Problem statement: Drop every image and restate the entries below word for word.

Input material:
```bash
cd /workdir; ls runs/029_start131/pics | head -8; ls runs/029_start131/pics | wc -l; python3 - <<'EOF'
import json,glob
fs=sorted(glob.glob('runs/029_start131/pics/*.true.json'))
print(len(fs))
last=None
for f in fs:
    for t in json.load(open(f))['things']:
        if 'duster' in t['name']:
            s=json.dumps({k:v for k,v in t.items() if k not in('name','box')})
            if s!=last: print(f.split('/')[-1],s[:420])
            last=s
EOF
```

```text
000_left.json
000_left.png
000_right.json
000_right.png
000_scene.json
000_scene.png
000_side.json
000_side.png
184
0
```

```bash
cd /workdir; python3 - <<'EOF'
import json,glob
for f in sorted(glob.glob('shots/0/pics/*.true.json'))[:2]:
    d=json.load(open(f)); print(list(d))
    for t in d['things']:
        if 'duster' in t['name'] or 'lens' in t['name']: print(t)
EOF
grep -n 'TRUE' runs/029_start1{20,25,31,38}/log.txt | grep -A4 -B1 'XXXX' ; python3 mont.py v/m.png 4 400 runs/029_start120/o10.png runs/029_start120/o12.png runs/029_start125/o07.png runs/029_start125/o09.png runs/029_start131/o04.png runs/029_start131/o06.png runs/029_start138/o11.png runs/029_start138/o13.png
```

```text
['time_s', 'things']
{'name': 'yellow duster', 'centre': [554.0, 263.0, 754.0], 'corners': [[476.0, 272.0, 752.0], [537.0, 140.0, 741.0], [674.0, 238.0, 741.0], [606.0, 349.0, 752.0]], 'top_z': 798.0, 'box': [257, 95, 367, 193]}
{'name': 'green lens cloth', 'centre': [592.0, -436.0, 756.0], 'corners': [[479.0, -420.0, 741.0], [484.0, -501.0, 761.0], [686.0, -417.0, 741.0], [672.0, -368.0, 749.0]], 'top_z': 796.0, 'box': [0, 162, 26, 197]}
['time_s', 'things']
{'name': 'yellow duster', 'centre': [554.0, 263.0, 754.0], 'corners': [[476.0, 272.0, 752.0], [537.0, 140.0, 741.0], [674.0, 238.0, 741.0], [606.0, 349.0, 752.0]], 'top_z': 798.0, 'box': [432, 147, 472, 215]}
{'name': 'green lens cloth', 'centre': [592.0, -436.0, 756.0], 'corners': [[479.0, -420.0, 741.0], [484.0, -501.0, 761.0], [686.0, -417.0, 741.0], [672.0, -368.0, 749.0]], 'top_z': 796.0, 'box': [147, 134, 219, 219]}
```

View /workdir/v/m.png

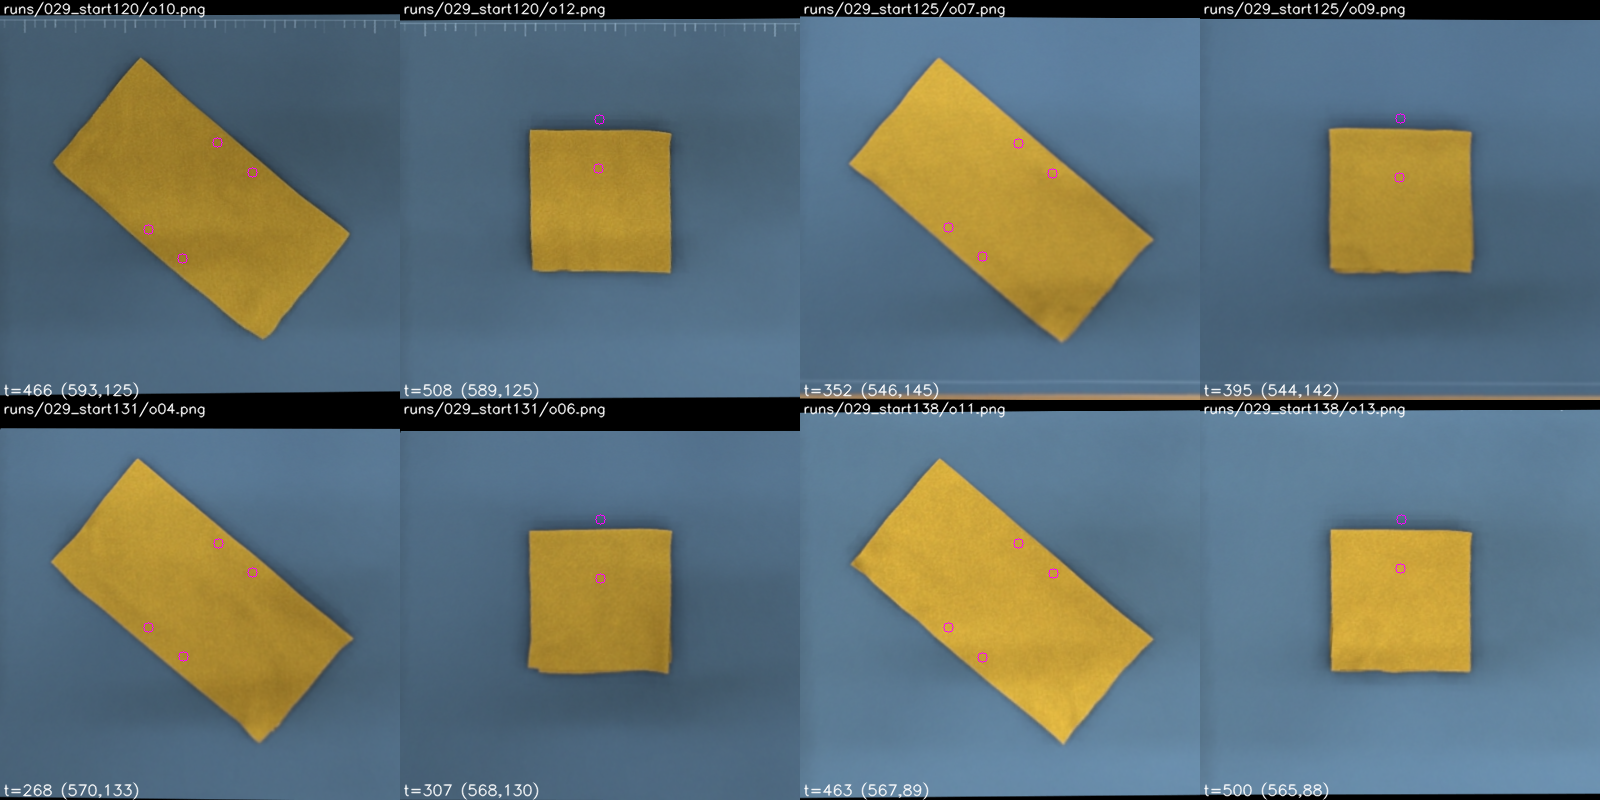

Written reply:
```bash
cd /workdir; ls runs/029_start131/pics | head -8; ls runs/029_start131/pics | wc -l; python3 - <<'EOF'
import json,glob
fs=sorted(glob.glob('runs/029_start131/pics/*.true.json'))
print(len(fs))
last=None
for f in fs:
    for t in json.load(open(f))['things']:
        if 'duster' in t['name']:
            s=json.dumps({k:v for k,v in t.items() if k not in('name','box')})
            if s!=last: print(f.split('/')[-1],s[:420])
            last=s
EOF
```

```text
000_left.json
000_left.png
000_right.json
000_right.png
000_scene.json
000_scene.png
000_side.json
000_side.png
184
0
```

```bash
cd /workdir; python3 - <<'EOF'
import json,glob
for f in sorted(glob.glob('shots/0/pics/*.true.json'))[:2]:
    d=json.load(open(f)); print(list(d))
    for t in d['things']:
        if 'duster' in t['name'] or 'lens' in t['name']: print(t)
EOF
grep -n 'TRUE' runs/029_start1{20,25,31,38}/log.txt | grep -A4 -B1 'XXXX' ; python3 mont.py v/m.png 4 400 runs/029_start120/o10.png runs/029_start120/o12.png runs/029_start125/o07.png runs/029_start125/o09.png runs/029_start131/o04.png runs/029_start131/o06.png runs/029_start138/o11.png runs/029_start138/o13.png
```

```text
['time_s', 'things']
{'name': 'yellow duster', 'centre': [554.0, 263.0, 754.0], 'corners': [[476.0, 272.0, 752.0], [537.0, 140.0, 741.0], [674.0, 238.0, 741.0], [606.0, 349.0, 752.0]], 'top_z': 798.0, 'box': [257, 95, 367, 193]}
{'name': 'green lens cloth', 'centre': [592.0, -436.0, 756.0], 'corners': [[479.0, -420.0, 741.0], [484.0, -501.0, 761.0], [686.0, -417.0, 741.0], [672.0, -368.0, 749.0]], 'top_z': 796.0, 'box': [0, 162, 26, 197]}
['time_s', 'things']
{'name': 'yellow duster', 'centre': [554.0, 263.0, 754.0], 'corners': [[476.0, 272.0, 752.0], [537.0, 140.0, 741.0], [674.0, 238.0, 741.0], [606.0, 349.0, 752.0]], 'top_z': 798.0, 'box': [432, 147, 472, 215]}
{'name': 'green lens cloth', 'centre': [592.0, -436.0, 756.0], 'corners': [[479.0, -420.0, 741.0], [484.0, -501.0, 761.0], [686.0, -417.0, 741.0], [672.0, -368.0, 749.0]], 'top_z': 796.0, 'box': [147, 134, 219, 219]}
```

View /workdir/v/m.png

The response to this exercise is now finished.